Este nuevo tapón sobre las aspiraciones a la unión de las izquierdas en todo el Estado —sobre la base del respeto a las diferencias, pero animados por un potente programa común— ha contribuido a plantear serias dudas sobre si Cayo Lara está haciendo lo suficiente a la hora de trenzar una amplia alternativa de gobierno frente a PP y PSOE. Por el momento los representantes de todos los partidos parecen seguir con la lengua fuera, ya sea a favor o en contra, las acciones políticas de la ciudadanía, sea en las mareas, en la paralización de los desahucios o en las exigencias de honestidad en la vida pública. Esta nueva política ciudadana exige reformas concretas que permitan establecer de manera consistente la democracia directa en el régimen político, pero también precisa de un apoyo parlamentario que pueda ser reflejo, complemento e interlocutor del mismo.

Llegados a este punto, una aclaración. Debe reconocerse la honestidad y la cercanía de la acción política de Cayo Lara, o de otros dirigentes como José Luis Centella o Gaspar Llamazares, que han logrado serenar los ánimos de una formación tradicionalmente cainita en sus luchas internas. A pesar de las críticas que se les puede —y se les debe— hacer, a mi juicio son de lo mejor que tenemos en el actual Parlamento español.
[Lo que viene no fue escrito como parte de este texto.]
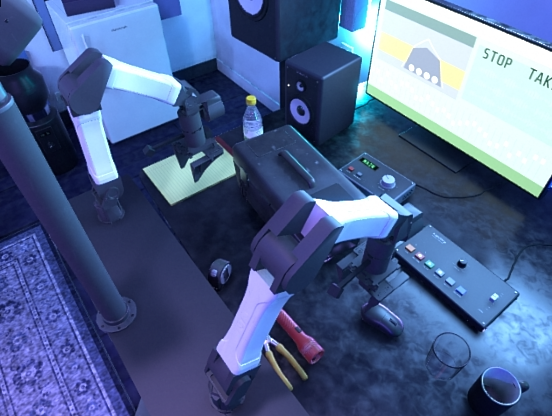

Y sin embargo, no están siendo capaces de olvidarse de sus siglas, de desterrar prácticas jerárquicas en la estructura de su partido, de enterrar sus intereses y los de su aparato, de unirse en alianzas con el resto de las izquierdas del país en torno a un programa de alternativa radical a la política y la economía de estas tres últimas décadas. Es por ello que nos debemos atrever a solicitarles que sean generosos y propicien un gran cambio en el que sus figuras, quizá, ya no tengan por qué ser centrales. Con respeto, con admiración hacia un trabajo honrado, cotidiano, a pie de calle, con un reconocimiento hacia parte de lo que han conseguido también internamente, algo en lo que direcciones anteriores naufragaban una y otra vez. Pero con la lealtad de atrevernos a expresar que en este momento político deben anteponer los intereses de militantes, simpatizantes y ciudadanía a su permanencia en el poder de la coalición. Y es que además, con la que está cayendo, IU todavía se encuentra oscilando en los sondeos entre el 10 y el 15% de los votos de la ciudadanía que acudiría a las urnas. Es tiempo de construir desde la prudencia y la paciencia, sí, pero también con una imaginación política radical. De lo contrario, en poco tiempo se empezará a situar también como oligarquía de partido, como casta, a los más inmovilistas.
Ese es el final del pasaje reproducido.